Ансгар посмотрел на дварфа. Тот согласно кивнул, подтверждая сказанное. Значит, нелюди и вправду мыслью общаются. И в этом их большая сила, недоступная людям. Ансгару и раньше доводились что-то слышать о таком способе общения, но он принимал это за сказки досужих людей.
– А что еще говорит дварф? – спросил юноша, чтобы только не углубляться в свои нелегкие думы и не заставлять себя страдать, пусть даже мысленно.
Хлюп посмотрел на кузнеца долгим взглядом. Тот ответил ему таким же взглядом. И со стороны казалось, что они взаправду беседуют.
– Хаствит говорит, что мы победили бы, если бы не колдун…
– Какой колдун? – не понял Ансгар, но сразу насторожился.
– А ты что, Разящий, разве не видел? – удивился нелюдь, снимая рыбину с костра и выкладывая на чистую мокрую тряпку, расстеленную на камне. – Я думал, ты к нему прорубаешься… Колдун грязный на корме стоял и руками размахивал. Он издали свои удары посылал и наших бойцов с ног сбивал, и спрыгнуть на их драккар вовремя не давал. Даже меня с ног сбил… И тебя тоже сбить пытался… Меч выбить хотел, но все его удары о твой меч разбивались… Я думал, ты убьешь его… Прорубишься сквозь свеев и убьешь. А ты не успел…

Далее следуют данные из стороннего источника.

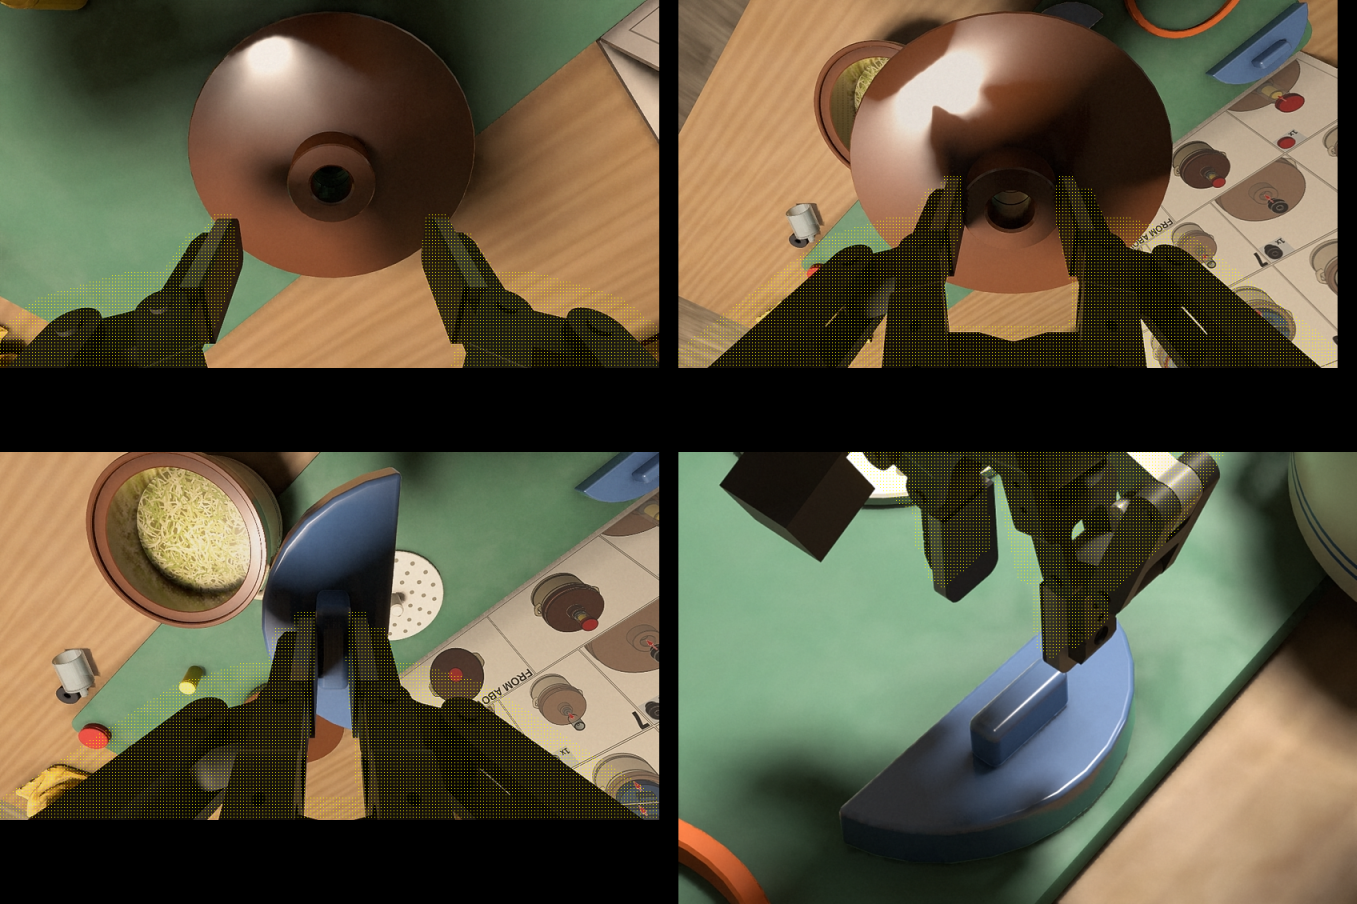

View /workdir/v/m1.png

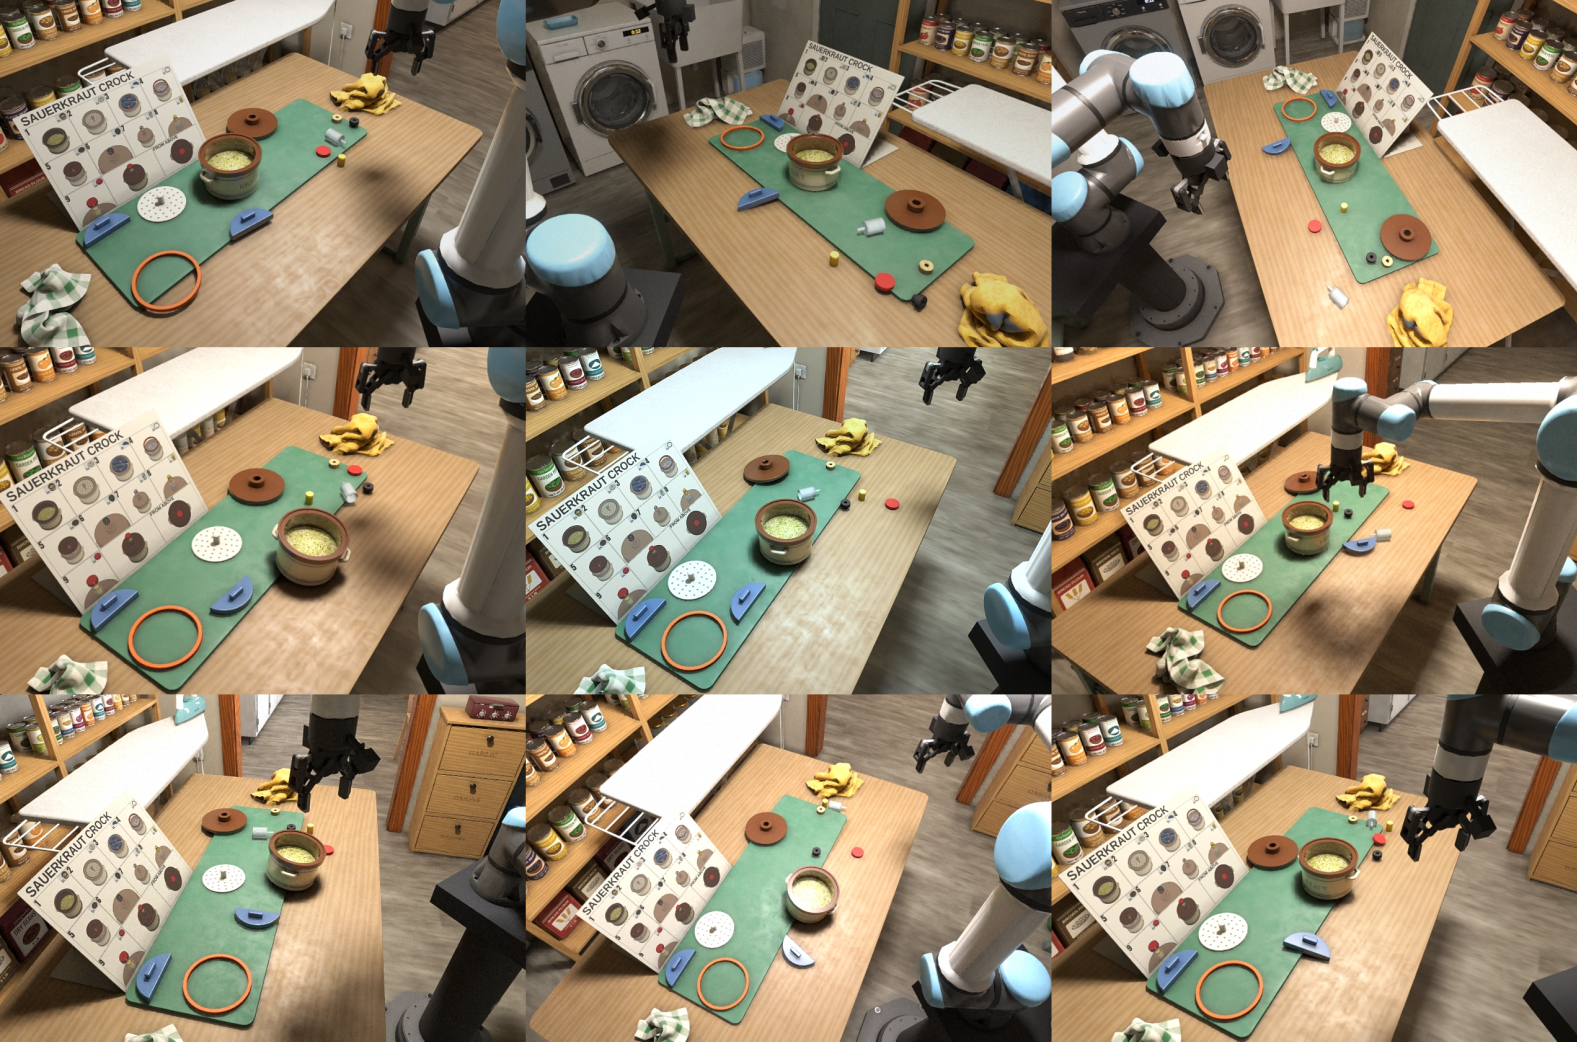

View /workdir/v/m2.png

– Я не видел колдуна, – признался Ансгар. – Я только перед собой смотрел… И дрался… Там было, с кем драться…
Дварф опять что-то замычал. Нелюдь коротко на него глянул и перевел:
– Ты не дрался, ты разил. И потому стал Разящим… Они за тобой не успевали. Меч Кьотви молнией летал, а ты только правил этой молнией. И все удары колдуна мечом отбивал. Или сам меч отбивал, но он у тебя в руке был, и вместе вы все сделали бы, если бы не колдун…
– А что колдун сделал? – так и не понял Разящий.
– Он несколько раз с ударами промахивался и в нос нашего драккара попадал. Раскачивал… Потому обе лодки и развалились. И все утонули.
– А колдун?
– Надеюсь, и он утонул… – заметил Хлюп. – Уплыло всего несколько человек. Я не видел, кто. Но колдуны всегда плохо плавают. Они воды боятся и потому не моются… Хотя без доспеха ему легче было… Не знаю…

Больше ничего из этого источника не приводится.